Now in its thirteenth year, NZ On Air can cite an impressive list of programmes made in New Zealand, by New Zealanders for New Zealanders. Jo Tyndall said the range of programmes is vast, and the depth of the talent involved, nothing short of remarkable.

"No-one would dispute the success of a programme like Shortland Street, which got its start with NZ On Air funding - and has carried on under its own steam for the last six years. Name almost any TV writer, actor or director and it's likely he or she has spent some time on Shortland Street," she said.

Some of the programmes originally funded in 1989, like Praise Be and Tagata Pasifika are still there today, and a second generation is growing up watching the What Now? gunge machine do its worst.

"We're producing drama that rivals the best in the world with programmes like Mercy Peak, Mataku and Street Legal. Being Eve showed we can break new ground with children's drama," said Ms Tyndall.

"Television production in this country is strong, and it's great to feel NZ On Air has played its part. We are here to take the risks that would be difficult for broadcasters, and provide programming for audiences whose interests aren't mainstream, in a way that adds huge diversity to the New Zealand TV diet."

Programmes funded through NZ On Air have become firm favourites over the years, from documentaries as diverse as Nude Zealand, Pioneer House and New Zealand Wars, to memorable drama like Shark in the Park, Bread and Roses and Marlin Bay. Kiwis have laughed along with The Billy T James Show, Market Forces and Spin Doctors.

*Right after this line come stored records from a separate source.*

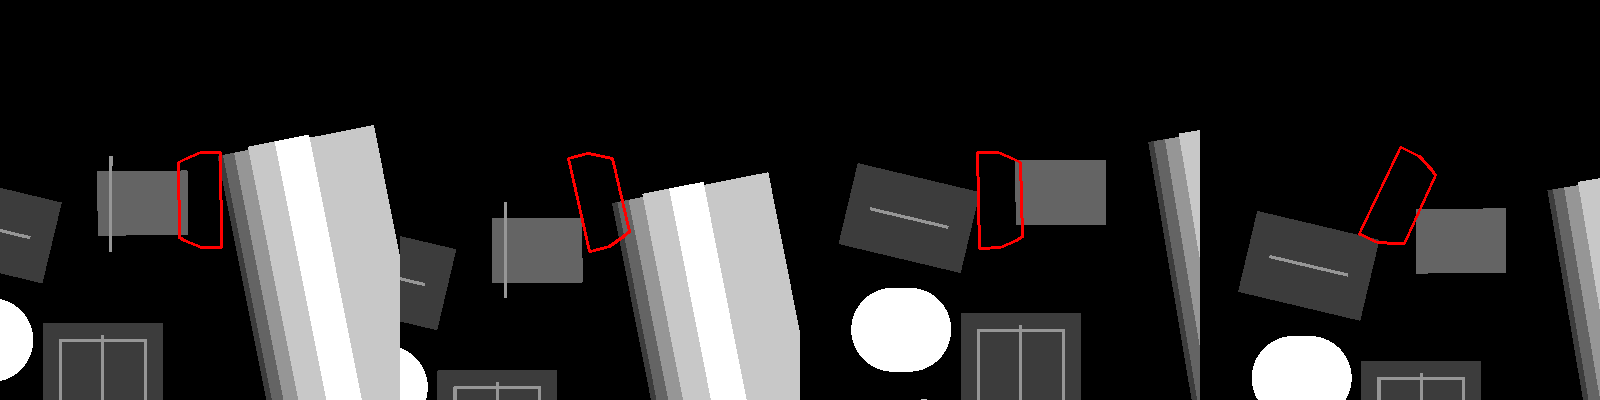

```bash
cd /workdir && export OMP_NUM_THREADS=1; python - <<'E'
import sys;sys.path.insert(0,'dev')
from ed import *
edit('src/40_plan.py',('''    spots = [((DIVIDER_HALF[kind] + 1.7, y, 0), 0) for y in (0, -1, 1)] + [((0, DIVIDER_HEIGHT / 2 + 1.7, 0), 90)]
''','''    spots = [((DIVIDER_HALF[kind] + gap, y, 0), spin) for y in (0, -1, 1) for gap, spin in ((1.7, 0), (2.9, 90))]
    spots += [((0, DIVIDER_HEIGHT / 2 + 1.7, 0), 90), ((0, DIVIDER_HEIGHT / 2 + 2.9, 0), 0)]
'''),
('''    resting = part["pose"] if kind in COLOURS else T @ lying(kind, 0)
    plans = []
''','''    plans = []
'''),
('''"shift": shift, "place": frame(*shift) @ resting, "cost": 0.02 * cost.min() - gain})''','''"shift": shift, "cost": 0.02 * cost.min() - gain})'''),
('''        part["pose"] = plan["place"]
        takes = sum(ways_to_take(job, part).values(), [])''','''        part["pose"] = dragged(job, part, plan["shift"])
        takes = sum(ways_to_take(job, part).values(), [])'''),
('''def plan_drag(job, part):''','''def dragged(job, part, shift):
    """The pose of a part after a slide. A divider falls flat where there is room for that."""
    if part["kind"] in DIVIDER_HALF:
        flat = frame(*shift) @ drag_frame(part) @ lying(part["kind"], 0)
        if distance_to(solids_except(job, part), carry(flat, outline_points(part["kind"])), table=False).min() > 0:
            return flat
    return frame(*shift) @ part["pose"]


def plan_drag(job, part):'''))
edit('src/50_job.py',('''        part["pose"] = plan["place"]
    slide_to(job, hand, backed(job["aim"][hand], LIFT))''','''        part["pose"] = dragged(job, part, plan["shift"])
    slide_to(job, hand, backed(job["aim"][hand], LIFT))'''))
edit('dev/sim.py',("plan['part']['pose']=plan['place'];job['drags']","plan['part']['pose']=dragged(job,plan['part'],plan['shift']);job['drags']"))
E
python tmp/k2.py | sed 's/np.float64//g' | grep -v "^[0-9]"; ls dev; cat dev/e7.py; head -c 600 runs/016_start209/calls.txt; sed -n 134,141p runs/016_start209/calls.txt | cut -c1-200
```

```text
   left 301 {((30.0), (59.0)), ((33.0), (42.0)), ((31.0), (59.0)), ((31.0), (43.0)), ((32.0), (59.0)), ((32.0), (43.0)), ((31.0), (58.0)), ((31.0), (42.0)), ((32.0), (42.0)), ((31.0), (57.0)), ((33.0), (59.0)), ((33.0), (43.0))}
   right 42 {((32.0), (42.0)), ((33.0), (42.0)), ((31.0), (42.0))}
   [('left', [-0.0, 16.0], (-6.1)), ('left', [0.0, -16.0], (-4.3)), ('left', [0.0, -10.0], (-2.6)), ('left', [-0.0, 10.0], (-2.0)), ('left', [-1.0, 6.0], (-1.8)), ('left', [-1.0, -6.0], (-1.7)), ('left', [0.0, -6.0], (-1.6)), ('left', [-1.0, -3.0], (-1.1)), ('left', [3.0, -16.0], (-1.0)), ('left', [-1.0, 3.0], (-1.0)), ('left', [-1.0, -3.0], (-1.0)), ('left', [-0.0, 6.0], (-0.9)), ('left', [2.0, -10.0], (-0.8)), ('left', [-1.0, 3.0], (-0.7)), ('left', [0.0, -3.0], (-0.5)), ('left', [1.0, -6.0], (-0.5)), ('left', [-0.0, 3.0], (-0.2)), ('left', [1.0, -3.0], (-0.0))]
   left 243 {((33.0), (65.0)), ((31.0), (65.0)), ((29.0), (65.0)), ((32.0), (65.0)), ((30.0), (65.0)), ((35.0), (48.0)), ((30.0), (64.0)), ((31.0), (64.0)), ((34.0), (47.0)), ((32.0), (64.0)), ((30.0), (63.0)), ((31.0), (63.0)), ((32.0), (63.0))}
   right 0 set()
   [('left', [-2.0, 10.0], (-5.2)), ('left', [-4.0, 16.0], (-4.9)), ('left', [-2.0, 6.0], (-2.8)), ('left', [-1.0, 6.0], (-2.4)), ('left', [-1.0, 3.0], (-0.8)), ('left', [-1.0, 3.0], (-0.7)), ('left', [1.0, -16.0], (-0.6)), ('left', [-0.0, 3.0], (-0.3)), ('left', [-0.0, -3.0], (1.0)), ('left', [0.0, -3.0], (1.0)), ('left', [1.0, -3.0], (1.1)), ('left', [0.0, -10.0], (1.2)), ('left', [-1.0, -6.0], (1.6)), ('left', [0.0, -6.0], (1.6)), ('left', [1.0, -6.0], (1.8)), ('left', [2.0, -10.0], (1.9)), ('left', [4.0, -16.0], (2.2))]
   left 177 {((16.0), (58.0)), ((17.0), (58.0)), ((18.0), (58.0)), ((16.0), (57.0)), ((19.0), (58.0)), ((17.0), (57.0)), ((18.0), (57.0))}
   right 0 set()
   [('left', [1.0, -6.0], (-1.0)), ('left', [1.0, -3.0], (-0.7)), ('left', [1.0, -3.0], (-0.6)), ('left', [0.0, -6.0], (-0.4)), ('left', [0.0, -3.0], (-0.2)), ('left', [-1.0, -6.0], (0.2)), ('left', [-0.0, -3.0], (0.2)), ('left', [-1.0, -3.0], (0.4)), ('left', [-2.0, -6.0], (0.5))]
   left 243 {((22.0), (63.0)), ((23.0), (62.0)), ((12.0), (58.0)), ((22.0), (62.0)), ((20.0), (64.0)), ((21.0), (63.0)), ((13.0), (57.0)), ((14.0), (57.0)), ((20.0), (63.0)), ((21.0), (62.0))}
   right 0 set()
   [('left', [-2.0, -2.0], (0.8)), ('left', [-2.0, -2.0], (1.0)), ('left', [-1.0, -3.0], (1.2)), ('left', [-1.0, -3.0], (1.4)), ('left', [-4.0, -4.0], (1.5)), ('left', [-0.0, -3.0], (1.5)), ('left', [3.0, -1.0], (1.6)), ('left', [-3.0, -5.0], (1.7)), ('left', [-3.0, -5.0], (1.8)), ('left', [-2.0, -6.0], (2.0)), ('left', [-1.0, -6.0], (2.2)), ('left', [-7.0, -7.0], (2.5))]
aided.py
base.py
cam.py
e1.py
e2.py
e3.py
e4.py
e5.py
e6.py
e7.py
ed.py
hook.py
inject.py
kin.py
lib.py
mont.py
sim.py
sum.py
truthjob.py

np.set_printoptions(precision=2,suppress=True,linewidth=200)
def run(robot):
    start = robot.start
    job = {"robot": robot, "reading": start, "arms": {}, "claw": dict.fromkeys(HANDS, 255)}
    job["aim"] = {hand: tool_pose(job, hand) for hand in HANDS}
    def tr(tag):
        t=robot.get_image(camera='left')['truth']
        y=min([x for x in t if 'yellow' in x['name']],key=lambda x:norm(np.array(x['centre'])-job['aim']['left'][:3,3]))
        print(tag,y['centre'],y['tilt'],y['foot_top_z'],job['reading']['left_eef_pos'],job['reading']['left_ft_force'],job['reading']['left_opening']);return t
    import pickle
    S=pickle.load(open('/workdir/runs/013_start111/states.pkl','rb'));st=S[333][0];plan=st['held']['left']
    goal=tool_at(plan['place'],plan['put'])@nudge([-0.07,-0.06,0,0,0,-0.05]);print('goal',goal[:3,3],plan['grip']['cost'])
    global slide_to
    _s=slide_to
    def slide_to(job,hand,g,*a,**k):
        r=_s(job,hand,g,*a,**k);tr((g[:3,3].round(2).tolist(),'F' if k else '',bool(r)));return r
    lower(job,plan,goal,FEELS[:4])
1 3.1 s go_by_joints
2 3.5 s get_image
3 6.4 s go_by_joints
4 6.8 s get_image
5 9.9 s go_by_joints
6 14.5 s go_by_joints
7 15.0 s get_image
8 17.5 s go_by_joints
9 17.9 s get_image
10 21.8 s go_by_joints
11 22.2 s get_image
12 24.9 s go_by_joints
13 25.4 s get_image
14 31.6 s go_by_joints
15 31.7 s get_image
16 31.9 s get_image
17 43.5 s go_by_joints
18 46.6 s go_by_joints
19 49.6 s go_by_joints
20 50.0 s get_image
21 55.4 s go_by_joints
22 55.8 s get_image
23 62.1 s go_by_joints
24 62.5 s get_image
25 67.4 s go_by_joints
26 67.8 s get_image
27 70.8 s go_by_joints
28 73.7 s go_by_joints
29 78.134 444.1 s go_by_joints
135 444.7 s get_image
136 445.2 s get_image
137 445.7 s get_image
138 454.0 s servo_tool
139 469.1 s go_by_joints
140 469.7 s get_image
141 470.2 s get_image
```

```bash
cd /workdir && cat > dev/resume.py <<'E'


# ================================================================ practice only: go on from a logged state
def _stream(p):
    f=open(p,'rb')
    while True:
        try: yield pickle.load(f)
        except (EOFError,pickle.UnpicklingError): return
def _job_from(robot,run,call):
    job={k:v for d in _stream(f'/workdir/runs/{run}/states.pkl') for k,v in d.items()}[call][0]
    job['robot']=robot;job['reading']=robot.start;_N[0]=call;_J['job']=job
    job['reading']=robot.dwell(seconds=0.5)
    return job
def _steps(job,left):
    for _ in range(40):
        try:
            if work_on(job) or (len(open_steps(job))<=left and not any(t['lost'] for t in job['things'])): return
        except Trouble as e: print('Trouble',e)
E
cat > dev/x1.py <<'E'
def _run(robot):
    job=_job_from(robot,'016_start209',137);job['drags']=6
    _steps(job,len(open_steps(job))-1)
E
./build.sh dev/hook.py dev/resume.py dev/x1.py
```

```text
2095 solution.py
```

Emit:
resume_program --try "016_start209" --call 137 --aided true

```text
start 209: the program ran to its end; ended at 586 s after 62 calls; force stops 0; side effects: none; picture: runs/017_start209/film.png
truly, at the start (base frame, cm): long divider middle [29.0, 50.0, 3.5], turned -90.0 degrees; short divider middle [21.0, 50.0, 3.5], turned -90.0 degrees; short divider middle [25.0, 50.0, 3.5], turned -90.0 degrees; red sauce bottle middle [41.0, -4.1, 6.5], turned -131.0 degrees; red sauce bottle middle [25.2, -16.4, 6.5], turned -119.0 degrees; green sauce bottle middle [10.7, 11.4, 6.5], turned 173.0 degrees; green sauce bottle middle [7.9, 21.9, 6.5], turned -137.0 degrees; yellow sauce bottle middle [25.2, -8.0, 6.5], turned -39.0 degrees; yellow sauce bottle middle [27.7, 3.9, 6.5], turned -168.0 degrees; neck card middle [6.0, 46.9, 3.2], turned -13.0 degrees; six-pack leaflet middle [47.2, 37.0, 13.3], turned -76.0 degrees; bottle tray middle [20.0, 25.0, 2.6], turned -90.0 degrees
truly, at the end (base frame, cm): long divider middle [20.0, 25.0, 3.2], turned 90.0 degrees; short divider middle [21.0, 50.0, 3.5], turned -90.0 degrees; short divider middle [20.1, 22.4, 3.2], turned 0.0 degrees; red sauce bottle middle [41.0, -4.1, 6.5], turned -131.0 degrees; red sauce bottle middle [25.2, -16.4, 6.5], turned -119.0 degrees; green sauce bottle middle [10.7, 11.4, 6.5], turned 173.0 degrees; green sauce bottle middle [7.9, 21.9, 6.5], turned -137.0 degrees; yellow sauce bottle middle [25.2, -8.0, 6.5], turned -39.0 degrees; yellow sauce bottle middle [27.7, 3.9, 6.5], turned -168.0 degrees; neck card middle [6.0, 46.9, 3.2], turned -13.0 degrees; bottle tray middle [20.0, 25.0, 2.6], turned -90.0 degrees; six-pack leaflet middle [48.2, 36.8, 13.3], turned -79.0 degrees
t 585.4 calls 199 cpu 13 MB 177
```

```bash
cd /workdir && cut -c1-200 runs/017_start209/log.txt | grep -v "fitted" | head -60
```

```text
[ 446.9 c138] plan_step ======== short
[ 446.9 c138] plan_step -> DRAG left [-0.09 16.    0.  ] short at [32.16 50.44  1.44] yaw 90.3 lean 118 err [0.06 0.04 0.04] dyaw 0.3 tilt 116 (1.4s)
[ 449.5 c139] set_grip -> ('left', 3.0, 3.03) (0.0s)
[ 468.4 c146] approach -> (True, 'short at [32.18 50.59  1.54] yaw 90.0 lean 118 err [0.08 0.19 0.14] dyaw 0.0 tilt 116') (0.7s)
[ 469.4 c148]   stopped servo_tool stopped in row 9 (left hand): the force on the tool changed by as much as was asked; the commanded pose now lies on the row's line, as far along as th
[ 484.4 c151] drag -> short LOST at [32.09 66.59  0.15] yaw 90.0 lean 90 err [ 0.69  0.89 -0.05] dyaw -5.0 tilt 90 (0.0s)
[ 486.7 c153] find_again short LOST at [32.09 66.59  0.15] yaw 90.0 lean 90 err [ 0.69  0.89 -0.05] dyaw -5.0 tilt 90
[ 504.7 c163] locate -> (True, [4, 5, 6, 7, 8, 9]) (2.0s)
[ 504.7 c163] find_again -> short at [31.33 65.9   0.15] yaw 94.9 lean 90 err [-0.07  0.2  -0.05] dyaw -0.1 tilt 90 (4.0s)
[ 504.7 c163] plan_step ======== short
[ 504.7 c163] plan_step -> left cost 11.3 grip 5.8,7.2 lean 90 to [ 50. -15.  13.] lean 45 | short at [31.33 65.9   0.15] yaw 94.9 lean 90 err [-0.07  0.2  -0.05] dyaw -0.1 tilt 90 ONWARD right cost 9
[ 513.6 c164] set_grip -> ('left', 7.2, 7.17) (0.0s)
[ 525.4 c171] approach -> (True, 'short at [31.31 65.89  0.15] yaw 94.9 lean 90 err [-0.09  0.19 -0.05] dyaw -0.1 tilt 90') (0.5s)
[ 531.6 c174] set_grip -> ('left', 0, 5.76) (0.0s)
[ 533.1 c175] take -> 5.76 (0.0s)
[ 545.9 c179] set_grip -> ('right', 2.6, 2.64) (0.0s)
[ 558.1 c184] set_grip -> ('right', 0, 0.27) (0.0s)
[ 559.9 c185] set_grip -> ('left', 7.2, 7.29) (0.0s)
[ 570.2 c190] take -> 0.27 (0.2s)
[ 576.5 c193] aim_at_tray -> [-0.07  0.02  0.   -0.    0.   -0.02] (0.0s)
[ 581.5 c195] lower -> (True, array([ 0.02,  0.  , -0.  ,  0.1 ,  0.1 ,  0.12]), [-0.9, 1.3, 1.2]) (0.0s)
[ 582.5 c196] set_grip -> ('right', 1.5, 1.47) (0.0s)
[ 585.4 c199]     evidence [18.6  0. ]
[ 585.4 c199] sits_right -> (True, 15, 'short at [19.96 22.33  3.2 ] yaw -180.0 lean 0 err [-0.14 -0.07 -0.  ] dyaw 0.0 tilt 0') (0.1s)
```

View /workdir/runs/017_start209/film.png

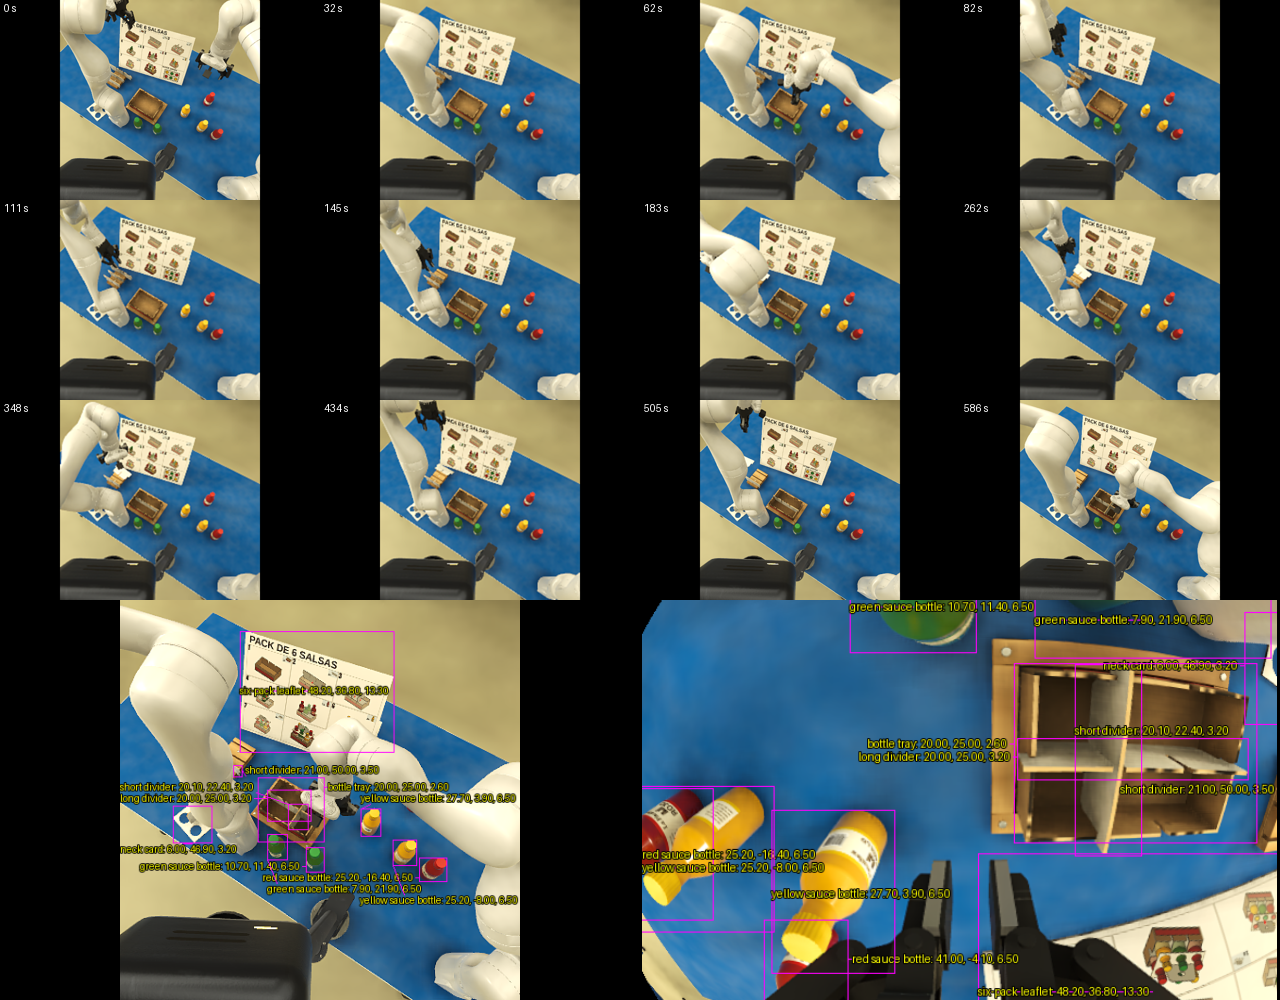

There have been arts programmes like Backch@t and The Big Art Trip, and Maori programmes like My Kainga My Castle. Suzy's World and Bumble have created stars out of their presenters for pre-schoolers. "Obviously with 10,000 hours not everything has succeeded, but a very high proportion has. It's a highly competitive process for funding, and that usually works in favour of quality. The country's broadcasters are committed to screening good New Zealand television, so the breadth of what's being seen is going from strength to strength," said Ms Tyndall.

"For television, these are exciting and challenging times, with a Charter for TVNZ, more channels in the market, and the options provided by digital broadcasting. That means opportunities for more and better local production, and exciting times for NZ On Air as well," she said.

The achievement of 10,000 hours of NZ On Air funded television will be marked with a celebration at Parliament on Thursday, hosted by the Minister of Broadcasting, Hon Marian Hobbs.